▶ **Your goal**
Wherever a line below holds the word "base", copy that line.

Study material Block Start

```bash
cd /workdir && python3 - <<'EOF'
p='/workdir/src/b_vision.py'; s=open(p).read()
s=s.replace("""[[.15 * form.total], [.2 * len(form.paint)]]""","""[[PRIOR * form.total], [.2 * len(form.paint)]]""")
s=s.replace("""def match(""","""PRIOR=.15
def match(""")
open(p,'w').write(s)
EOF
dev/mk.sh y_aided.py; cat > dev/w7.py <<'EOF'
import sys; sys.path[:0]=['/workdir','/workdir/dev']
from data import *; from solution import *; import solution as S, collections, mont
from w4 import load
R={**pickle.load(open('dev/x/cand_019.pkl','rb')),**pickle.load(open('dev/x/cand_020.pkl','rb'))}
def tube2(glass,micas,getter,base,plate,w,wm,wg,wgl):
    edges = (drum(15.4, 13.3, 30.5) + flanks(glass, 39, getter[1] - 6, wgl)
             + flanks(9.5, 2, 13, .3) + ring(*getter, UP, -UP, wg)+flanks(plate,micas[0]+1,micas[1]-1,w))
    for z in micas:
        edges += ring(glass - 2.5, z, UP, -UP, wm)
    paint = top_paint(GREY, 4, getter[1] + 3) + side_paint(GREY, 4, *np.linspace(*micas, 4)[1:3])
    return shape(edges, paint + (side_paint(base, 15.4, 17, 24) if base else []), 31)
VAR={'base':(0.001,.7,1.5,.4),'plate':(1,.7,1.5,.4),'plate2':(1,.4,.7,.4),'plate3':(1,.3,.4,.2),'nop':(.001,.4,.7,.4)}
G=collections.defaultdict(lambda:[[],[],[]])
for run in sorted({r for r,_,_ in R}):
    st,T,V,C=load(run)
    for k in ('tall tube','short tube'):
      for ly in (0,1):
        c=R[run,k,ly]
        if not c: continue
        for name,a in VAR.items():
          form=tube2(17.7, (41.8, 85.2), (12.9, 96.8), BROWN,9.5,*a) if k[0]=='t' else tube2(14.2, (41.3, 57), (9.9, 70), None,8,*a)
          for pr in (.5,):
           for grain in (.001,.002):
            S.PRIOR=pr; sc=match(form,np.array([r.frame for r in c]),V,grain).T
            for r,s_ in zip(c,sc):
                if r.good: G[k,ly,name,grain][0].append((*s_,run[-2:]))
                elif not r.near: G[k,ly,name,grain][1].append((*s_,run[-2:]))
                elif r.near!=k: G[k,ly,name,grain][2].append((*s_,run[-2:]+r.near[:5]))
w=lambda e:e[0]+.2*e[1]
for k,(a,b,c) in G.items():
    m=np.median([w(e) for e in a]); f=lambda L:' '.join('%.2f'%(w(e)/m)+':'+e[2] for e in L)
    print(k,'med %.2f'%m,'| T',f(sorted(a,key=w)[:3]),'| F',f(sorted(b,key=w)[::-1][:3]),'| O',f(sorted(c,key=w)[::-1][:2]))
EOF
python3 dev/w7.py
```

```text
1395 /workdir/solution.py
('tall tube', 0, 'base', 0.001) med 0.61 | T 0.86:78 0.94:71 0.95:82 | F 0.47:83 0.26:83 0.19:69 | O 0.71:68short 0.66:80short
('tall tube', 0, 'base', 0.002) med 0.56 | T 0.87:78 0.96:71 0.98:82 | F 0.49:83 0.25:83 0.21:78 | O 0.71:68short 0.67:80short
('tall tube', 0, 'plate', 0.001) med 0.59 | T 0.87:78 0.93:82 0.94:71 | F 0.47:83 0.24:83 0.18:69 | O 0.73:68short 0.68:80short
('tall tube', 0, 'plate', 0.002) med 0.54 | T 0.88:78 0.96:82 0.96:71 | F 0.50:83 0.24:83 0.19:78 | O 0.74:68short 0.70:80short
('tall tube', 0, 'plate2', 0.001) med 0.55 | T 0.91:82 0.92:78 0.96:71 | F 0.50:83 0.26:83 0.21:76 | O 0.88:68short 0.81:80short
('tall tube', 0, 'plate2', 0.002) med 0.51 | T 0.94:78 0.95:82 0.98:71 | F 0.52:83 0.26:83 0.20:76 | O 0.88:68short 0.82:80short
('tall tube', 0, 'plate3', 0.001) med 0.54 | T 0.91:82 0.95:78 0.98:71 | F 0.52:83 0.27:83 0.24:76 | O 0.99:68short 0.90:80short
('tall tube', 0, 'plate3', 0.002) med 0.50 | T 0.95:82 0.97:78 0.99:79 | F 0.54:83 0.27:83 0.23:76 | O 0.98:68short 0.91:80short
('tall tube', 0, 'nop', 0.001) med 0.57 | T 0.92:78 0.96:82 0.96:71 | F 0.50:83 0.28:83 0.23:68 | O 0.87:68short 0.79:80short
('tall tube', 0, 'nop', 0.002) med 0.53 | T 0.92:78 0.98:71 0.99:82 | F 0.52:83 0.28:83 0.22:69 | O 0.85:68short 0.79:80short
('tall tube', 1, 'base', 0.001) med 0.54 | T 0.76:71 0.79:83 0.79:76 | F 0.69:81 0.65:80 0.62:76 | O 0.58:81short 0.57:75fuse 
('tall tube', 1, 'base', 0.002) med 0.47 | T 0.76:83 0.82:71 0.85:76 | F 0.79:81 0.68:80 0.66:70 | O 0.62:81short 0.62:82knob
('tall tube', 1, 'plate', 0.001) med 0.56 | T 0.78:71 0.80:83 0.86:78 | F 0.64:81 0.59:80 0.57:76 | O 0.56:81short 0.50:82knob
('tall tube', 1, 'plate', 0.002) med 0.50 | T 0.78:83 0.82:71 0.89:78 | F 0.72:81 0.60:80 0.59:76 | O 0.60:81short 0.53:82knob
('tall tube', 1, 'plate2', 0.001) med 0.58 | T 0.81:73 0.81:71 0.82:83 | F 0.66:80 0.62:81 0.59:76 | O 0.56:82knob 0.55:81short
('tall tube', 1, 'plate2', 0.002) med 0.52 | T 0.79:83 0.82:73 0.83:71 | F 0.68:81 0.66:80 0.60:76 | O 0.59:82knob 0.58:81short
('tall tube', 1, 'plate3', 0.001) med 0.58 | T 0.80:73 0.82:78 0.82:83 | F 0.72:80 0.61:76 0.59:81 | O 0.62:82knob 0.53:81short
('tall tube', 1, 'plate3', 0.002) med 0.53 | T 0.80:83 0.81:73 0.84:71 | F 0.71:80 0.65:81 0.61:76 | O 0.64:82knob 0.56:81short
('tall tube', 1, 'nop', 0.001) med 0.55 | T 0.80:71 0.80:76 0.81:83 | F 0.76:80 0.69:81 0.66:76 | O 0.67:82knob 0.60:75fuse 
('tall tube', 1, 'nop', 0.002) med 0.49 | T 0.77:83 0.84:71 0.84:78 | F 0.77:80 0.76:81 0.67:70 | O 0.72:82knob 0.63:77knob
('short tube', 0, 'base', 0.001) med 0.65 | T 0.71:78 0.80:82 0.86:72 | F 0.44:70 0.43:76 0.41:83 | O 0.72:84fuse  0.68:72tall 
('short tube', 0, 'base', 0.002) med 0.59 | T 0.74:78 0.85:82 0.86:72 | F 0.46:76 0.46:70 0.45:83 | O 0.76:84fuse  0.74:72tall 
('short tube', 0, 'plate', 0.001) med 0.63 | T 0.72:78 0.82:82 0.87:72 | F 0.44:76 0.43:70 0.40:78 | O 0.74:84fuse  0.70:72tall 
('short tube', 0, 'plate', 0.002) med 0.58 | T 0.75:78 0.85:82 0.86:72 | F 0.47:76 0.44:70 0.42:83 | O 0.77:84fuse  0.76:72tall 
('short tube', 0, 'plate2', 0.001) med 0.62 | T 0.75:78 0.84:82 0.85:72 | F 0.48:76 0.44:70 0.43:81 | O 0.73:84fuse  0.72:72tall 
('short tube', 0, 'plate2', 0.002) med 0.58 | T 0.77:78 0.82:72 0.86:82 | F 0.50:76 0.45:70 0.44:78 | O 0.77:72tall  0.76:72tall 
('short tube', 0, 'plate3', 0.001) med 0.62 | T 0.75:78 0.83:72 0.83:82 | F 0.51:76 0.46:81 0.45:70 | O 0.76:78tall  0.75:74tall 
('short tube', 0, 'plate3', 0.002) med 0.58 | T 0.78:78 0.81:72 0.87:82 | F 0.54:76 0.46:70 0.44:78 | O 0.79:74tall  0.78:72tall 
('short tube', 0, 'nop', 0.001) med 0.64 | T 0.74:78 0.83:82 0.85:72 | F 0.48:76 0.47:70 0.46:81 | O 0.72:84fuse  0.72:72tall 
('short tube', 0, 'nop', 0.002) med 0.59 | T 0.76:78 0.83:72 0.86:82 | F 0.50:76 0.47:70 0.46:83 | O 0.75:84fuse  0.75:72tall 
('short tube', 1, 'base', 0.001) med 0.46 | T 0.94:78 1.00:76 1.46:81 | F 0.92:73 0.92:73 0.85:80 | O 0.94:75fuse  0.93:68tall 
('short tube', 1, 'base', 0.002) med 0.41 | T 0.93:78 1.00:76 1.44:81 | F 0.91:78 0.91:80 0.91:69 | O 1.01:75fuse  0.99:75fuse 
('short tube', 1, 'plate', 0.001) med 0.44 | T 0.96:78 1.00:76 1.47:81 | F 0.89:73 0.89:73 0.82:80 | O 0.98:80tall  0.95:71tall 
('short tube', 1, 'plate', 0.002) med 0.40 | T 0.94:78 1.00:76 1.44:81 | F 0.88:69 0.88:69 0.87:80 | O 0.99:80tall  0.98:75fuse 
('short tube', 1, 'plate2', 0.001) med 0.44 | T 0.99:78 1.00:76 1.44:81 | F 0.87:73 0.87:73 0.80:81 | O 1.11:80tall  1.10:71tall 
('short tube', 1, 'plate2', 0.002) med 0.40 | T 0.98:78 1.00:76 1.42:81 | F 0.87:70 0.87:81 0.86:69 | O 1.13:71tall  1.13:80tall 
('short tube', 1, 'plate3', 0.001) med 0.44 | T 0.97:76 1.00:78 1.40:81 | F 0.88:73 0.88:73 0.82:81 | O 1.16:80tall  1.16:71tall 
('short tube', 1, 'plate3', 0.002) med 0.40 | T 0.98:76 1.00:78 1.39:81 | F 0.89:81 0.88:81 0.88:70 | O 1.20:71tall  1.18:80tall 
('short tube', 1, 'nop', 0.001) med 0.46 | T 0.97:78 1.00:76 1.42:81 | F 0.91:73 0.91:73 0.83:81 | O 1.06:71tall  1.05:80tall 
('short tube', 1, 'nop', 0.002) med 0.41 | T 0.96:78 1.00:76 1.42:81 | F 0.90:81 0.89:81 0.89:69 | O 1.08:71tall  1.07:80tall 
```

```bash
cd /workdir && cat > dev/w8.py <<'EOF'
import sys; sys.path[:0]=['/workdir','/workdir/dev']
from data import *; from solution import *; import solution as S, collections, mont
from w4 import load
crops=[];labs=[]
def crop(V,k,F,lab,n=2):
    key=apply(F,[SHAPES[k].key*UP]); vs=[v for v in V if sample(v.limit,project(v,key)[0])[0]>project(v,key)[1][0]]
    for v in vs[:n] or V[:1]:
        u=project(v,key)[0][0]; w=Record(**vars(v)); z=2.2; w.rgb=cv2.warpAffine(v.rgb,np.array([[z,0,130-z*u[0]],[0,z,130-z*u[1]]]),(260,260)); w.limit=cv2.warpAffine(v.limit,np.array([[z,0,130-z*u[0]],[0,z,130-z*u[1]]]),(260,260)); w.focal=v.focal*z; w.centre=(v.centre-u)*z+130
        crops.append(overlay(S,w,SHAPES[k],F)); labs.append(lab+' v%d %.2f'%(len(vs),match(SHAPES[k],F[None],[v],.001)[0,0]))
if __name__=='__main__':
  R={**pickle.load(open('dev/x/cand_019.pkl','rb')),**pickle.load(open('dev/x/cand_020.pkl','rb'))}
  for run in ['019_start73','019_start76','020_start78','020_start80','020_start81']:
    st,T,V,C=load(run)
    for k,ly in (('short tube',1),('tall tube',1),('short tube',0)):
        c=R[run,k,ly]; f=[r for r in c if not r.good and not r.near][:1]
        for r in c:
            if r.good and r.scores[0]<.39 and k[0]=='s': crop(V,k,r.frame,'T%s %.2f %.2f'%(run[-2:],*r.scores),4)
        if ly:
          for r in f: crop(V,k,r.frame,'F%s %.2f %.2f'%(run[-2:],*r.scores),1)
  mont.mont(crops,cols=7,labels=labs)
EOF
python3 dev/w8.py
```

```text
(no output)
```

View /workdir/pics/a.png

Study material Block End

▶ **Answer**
def tube2(glass,micas,getter,base,plate,w,wm,wg,wgl):
    return shape(edges, paint + (side_paint(base, 15.4, 17, 24) if base else []), 31)
VAR={'base':(0.001,.7,1.5,.4),'plate':(1,.7,1.5,.4),'plate2':(1,.4,.7,.4),'plate3':(1,.3,.4,.2),'nop':(.001,.4,.7,.4)}
('tall tube', 0, 'base', 0.001) med 0.61 | T 0.86:78 0.94:71 0.95:82 | F 0.47:83 0.26:83 0.19:69 | O 0.71:68short 0.66:80short
('tall tube', 0, 'base', 0.002) med 0.56 | T 0.87:78 0.96:71 0.98:82 | F 0.49:83 0.25:83 0.21:78 | O 0.71:68short 0.67:80short
('tall tube', 1, 'base', 0.001) med 0.54 | T 0.76:71 0.79:83 0.79:76 | F 0.69:81 0.65:80 0.62:76 | O 0.58:81short 0.57:75fuse 
('tall tube', 1, 'base', 0.002) med 0.47 | T 0.76:83 0.82:71 0.85:76 | F 0.79:81 0.68:80 0.66:70 | O 0.62:81short 0.62:82knob
('short tube', 0, 'base', 0.001) med 0.65 | T 0.71:78 0.80:82 0.86:72 | F 0.44:70 0.43:76 0.41:83 | O 0.72:84fuse  0.68:72tall 
('short tube', 0, 'base', 0.002) med 0.59 | T 0.74:78 0.85:82 0.86:72 | F 0.46:76 0.46:70 0.45:83 | O 0.76:84fuse  0.74:72tall 
('short tube', 1, 'base', 0.001) med 0.46 | T 0.94:78 1.00:76 1.46:81 | F 0.92:73 0.92:73 0.85:80 | O 0.94:75fuse  0.93:68tall 
('short tube', 1, 'base', 0.002) med 0.41 | T 0.93:78 1.00:76 1.44:81 | F 0.91:78 0.91:80 0.91:69 | O 1.01:75fuse  0.99:75fuse 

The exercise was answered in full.